Wollmilchsau schrieb:> Seid der Einführung des Mindestlohns schreiben einige Dienstleister,> wie ich selbst beobachtet habe, sogar die Höhe des Lohns in die> Stellenanzeige und die sind nahezu unterirdisch schlecht.
So ohne Link, Belege etc. ist diese "ich selbst beobachtet" von einem
nicht angemeldeten User nichtsweiter als das oben angerügte "Schüren von
Angst".
Bitte verlinke doch eine der gennanten Stellenanzeigen mit unterirdisch
schlechten Lohn.
MfG,
Fpga Kuechle schrieb:> Wollmilchsau schrieb:>> Seid der Einführung des Mindestlohns schreiben einige Dienstleister,> wie ich selbst beobachtet habe, sogar die Höhe des Lohns in die> Stellenanzeige und die sind nahezu unterirdisch schlecht.>> So ohne Link, Belege etc. ist diese "ich selbst beobachtet" von einem> nicht angemeldeten User nichtsweiter als das oben angerügte "Schüren von> Angst".> Bitte verlinke doch eine der gennanten Stellenanzeigen mit unterirdisch> schlechten Lohn.>> MfG,
Wer hat eigtl Interesse daran, Angst zu schüren?
popel schrieb:> Wer hat eigtl Interesse daran, Angst zu schüren?
Ich denke nicht, dass jemand aktiv daran Interesse hat. Hier wollen
viele nur ihren Frust los werden und glauben vermutlich sogar
tatsächlich sie tun den Leuten einen Gefallen, wenn sie ihre "Warnungen"

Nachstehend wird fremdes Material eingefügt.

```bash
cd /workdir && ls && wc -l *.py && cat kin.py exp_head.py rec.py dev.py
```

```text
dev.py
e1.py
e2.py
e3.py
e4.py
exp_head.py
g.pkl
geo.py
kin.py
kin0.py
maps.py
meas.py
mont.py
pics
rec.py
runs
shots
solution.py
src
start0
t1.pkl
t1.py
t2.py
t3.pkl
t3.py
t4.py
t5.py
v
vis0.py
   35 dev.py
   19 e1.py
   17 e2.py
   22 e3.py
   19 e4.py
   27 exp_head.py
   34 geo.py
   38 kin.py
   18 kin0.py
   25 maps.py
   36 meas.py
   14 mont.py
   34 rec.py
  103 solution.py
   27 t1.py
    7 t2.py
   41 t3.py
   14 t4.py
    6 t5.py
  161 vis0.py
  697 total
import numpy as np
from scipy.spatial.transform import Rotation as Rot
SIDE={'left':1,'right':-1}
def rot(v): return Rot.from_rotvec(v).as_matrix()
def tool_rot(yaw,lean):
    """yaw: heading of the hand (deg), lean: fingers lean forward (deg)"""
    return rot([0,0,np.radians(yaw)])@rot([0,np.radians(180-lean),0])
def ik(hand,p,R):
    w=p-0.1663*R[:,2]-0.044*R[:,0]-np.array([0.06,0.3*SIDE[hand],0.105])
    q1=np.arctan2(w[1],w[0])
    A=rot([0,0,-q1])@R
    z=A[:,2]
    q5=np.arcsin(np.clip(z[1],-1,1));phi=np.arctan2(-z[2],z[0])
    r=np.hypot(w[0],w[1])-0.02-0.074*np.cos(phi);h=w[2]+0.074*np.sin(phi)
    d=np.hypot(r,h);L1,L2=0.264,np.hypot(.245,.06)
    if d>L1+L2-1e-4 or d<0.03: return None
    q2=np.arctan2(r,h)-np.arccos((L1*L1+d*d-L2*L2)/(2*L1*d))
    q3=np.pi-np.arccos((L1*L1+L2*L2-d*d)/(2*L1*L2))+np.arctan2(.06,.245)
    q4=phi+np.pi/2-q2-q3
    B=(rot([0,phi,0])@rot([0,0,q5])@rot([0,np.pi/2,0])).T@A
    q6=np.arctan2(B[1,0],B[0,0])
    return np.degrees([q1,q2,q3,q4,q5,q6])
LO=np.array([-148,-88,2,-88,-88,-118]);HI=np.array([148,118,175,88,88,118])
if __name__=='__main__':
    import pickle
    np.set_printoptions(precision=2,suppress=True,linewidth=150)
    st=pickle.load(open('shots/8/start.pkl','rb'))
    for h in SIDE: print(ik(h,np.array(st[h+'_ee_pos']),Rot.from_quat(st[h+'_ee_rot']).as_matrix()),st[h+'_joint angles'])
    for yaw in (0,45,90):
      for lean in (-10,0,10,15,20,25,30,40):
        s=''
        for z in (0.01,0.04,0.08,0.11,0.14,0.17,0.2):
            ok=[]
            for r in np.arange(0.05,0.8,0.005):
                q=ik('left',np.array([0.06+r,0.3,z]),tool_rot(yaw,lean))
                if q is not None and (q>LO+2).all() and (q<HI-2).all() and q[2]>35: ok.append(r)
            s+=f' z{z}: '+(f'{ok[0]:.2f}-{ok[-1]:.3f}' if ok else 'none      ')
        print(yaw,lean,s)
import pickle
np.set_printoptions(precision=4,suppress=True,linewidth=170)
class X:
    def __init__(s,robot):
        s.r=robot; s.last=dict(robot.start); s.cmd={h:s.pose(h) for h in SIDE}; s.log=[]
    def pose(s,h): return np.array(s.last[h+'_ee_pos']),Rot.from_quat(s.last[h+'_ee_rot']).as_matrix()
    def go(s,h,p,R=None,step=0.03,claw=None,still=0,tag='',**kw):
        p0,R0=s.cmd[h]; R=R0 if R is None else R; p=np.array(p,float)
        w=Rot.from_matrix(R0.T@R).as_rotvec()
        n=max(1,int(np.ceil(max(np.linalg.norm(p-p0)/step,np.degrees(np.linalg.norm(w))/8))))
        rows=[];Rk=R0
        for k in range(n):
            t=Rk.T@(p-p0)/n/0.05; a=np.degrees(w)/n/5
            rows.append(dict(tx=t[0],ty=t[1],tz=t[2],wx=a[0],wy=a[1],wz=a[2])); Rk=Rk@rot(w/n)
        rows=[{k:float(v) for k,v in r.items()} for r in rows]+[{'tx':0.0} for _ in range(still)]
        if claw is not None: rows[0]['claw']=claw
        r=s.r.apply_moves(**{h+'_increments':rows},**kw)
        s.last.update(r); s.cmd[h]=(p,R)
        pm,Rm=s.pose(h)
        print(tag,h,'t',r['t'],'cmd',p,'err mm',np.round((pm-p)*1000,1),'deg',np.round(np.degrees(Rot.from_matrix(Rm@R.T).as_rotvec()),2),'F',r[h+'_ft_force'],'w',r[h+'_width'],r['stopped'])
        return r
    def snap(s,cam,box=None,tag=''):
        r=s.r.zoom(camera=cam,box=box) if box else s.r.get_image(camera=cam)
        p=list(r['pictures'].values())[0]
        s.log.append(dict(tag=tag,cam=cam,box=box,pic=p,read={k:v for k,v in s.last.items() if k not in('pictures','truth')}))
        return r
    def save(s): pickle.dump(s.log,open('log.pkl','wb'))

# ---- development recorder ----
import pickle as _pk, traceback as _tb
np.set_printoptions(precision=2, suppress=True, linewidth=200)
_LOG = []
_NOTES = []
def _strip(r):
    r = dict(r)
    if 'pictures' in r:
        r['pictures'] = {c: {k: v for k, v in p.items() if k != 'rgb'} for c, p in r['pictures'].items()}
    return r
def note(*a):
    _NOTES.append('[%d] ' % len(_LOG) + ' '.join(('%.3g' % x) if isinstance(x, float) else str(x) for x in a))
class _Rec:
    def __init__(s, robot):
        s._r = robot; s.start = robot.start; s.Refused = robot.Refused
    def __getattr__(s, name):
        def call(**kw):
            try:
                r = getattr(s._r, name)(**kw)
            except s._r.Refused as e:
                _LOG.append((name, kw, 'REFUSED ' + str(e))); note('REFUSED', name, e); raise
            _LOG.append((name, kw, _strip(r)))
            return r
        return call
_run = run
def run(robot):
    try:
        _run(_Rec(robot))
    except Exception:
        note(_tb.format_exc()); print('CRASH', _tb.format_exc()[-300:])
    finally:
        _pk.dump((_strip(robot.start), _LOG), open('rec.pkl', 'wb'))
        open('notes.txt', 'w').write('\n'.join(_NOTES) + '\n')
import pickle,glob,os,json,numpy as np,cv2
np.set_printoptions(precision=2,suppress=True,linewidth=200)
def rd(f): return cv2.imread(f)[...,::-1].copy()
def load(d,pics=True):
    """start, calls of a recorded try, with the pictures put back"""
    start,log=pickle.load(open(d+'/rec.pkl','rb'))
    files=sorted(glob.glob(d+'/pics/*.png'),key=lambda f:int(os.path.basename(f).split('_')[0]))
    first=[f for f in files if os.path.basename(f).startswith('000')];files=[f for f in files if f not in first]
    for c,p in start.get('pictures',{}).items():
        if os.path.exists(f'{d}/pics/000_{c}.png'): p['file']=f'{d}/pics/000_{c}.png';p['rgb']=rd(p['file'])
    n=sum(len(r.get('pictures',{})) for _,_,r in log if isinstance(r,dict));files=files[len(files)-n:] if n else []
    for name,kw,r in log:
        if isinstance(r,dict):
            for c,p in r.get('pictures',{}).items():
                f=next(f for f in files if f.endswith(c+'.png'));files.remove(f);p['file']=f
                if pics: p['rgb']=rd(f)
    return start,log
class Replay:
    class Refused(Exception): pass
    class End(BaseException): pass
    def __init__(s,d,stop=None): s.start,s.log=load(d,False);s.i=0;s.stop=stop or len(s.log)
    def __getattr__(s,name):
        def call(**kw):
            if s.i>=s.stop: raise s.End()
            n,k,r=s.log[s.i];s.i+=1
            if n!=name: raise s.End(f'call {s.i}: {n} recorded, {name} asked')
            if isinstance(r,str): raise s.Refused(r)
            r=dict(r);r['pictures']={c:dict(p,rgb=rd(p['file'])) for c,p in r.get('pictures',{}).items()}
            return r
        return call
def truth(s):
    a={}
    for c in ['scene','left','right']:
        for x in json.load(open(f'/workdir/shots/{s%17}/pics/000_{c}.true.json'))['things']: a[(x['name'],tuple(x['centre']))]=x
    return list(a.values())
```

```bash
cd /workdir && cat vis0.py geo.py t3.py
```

kundtun. Die sind sich gar nicht bewusst, dass ihre Annahmen auf einer
Fehlwahrnehmung basiert.
Chiko89 schrieb:> Was passiert eigentlich, wenn man bei seiner 1. Absolventenstelle> während (oder zum Ende) der 6-Monatigen Probezeit gekündigt wird (Aus> welchen Gründen auch immer)?
Dann hat man (aus welchen Gründen auch immmer) keine Arbeit mehr. Wobei
langfristig diese Gründe durchaus interessant sein könnten...
> Ich meine welche Firma würde so jemanden denn noch ernsthaft einstellen> wollen. Mit dem muss ja irgendetwas nicht stimmen, oder?
Er müsste einen guten nachvollziehbaren Grund für diese Kündigung
haben...
> wären eben die knappen 6 Monate Berufserfahrung
Das solltest du tortzdem nicht allzu sehr an die große Glocke hängen.